B. Access types & Pointers - JulTob/Ada Wiki

Access types are dangerous

  • Multiple memory issues
  • Leaks / corruptions

  • Introduces potential random failures that are complicated to analyze
  • Increase the complexity of the data structures
  • May decrease the performance of the application
  • Dereferences are slightly more expensive than direct access

  • Allocations are a lot more expensive than stacking objects

  • Ada avoids the use of addresses as much as possible
  • Arrays are not pointers

  • Parameters are implicitly passed by reference

  • Only use them when needed

Access types Pointers

An access is just like an address.

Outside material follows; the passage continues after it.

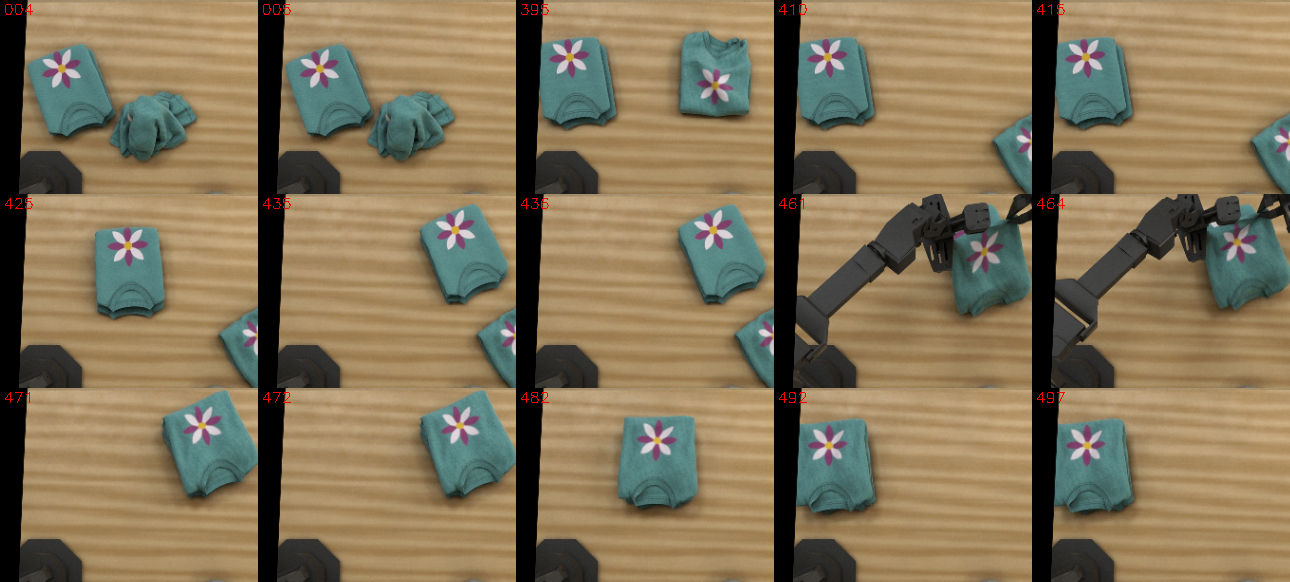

You can say the house at the address '13 Paper Street' instead of having to show the actual house. Just like humans live in houses, data objects live in memory spaces.

type Integer_Access is access Integer;
 -- Storage pool access type
 IntA: Integer_Access := new Integer;
 IntA0: Integer_Access := new Integer'(0);
  IntA.all := 3;
  -- Int allocates a 3


Any pool

type T is […]
type T_Access is access all T;
V : T_Access := new T;

Pool Spcific

Not all

type T is […]
type T_Access is access T;
V : T_Access := new T;

An access-type is used to dynamically create objects during execution.

Note for C(++): Access types are like pointers.
An access value provides the location of an object which has been created by an allocator.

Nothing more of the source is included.